Recombinant Rat Carbonic anhydrase 1 (Ca1) gets expressed in E. coli and covers the full length of the mature protein from amino acids 2 to 261. The product comes with an N-terminal 6xHis-SUMO tag that makes purification and detection more straightforward. SDS-PAGE analysis shows a purity level greater than 90%. Research applications requiring precise protein characterization appear to be the main target for this product.

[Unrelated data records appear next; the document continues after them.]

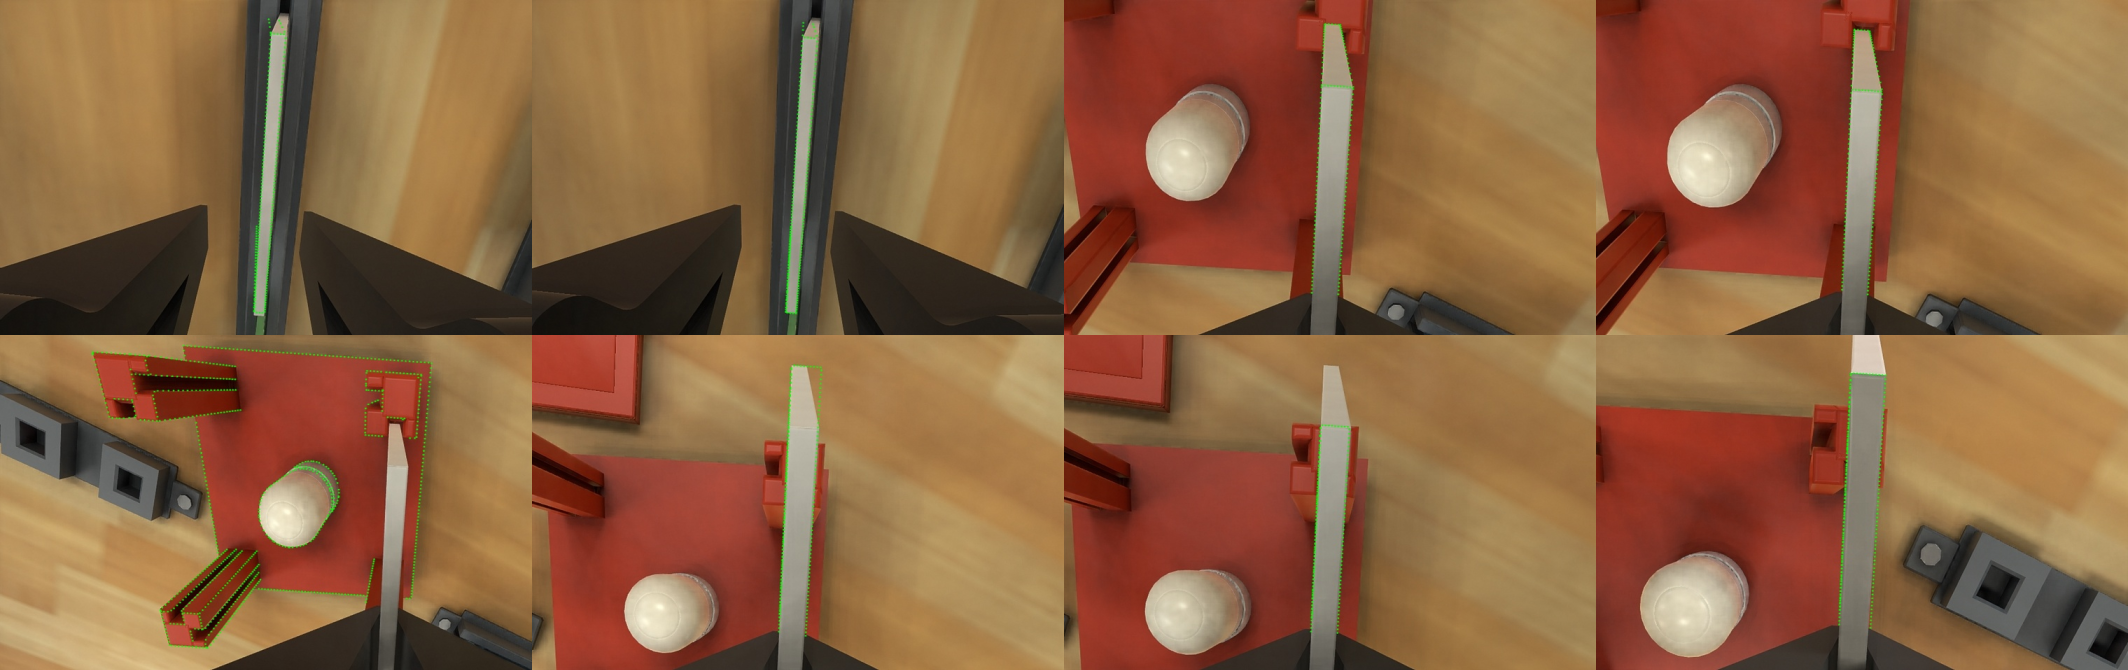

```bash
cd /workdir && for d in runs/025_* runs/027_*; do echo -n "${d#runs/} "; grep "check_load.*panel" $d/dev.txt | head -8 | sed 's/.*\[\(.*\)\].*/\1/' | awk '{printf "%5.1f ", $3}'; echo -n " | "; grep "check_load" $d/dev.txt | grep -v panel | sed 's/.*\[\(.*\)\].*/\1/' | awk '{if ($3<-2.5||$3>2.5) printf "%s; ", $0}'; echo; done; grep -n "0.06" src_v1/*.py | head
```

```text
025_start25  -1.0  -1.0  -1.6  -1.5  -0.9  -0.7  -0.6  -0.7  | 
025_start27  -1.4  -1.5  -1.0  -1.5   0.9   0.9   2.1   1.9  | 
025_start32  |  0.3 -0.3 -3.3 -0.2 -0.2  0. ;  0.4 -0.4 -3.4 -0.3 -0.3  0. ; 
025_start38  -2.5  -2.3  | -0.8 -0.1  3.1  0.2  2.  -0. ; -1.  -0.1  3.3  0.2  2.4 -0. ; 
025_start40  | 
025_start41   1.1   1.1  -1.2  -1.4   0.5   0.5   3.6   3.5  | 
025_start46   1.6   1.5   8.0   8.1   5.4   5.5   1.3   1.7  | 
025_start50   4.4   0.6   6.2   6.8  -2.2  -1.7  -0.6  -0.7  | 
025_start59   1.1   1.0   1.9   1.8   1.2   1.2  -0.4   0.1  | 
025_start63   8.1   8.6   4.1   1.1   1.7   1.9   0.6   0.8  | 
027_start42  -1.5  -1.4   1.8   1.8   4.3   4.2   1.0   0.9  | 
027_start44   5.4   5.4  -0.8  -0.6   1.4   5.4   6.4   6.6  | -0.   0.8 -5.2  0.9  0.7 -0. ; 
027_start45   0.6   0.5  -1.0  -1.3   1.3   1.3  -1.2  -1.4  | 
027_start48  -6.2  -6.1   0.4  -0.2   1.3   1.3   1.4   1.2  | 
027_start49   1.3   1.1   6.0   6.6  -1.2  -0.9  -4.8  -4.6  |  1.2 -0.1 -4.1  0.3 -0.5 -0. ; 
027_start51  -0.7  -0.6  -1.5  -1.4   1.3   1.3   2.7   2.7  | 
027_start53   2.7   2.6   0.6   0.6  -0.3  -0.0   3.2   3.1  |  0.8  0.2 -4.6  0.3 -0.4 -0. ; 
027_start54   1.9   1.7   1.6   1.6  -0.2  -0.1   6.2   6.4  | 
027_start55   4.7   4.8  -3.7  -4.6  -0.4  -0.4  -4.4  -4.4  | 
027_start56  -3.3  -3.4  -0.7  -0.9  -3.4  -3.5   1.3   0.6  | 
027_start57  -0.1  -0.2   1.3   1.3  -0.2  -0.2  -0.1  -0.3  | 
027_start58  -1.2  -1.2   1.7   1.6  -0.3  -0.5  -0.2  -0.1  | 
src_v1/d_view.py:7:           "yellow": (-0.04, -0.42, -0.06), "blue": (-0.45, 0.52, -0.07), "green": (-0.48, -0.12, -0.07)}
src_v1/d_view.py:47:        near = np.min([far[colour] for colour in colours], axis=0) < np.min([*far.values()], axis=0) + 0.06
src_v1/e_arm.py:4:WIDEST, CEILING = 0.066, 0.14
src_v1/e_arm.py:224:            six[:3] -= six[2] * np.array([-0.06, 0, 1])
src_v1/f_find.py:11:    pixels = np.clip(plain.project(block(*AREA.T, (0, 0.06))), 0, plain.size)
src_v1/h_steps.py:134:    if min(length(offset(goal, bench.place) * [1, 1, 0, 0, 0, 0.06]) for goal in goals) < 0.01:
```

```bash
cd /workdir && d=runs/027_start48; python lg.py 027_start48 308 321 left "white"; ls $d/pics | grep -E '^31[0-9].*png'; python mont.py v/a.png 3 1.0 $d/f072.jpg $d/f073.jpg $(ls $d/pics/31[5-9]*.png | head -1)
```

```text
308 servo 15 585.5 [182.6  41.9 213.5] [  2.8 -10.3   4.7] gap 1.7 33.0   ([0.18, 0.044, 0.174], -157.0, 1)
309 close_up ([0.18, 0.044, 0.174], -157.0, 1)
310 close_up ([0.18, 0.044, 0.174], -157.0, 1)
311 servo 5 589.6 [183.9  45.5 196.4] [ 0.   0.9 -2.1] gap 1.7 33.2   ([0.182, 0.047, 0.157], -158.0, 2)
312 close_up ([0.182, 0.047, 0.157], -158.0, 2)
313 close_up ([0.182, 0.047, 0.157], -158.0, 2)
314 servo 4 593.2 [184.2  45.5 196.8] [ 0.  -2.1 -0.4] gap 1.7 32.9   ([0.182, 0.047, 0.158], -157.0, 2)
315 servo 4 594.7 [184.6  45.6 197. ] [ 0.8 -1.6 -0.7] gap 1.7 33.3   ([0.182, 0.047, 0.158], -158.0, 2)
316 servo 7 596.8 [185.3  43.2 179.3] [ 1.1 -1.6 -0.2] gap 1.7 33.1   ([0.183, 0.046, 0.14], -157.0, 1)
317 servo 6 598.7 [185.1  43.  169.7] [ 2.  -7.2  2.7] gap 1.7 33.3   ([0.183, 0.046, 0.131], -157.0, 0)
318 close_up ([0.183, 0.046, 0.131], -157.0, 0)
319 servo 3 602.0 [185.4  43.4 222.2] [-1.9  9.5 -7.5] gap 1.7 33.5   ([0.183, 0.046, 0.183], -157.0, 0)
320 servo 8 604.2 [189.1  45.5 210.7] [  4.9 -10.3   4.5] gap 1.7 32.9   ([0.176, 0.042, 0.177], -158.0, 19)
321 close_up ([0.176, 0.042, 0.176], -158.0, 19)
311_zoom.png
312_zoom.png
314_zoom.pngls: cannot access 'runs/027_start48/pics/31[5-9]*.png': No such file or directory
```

Carbonic anhydrase 1 (Ca1) catalyzes the reversible hydration of carbon dioxide to bicarbonate and protons. The enzyme seems to play a crucial role in regulating pH and ion balance in tissues. Various physiological processes likely depend on its function. Biochemical researchers find Ca1's activity and regulatory mechanisms particularly interesting since they may provide insights into metabolic pathways and potential therapeutic targets.
Potential Applications
Note: The applications listed below are based on what we know about this protein's biological functions, published research, and experience from experts in the field. However, we haven't fully tested all of these applications ourselves yet. We'd recommend running some preliminary tests first to make sure they work for your specific research goals.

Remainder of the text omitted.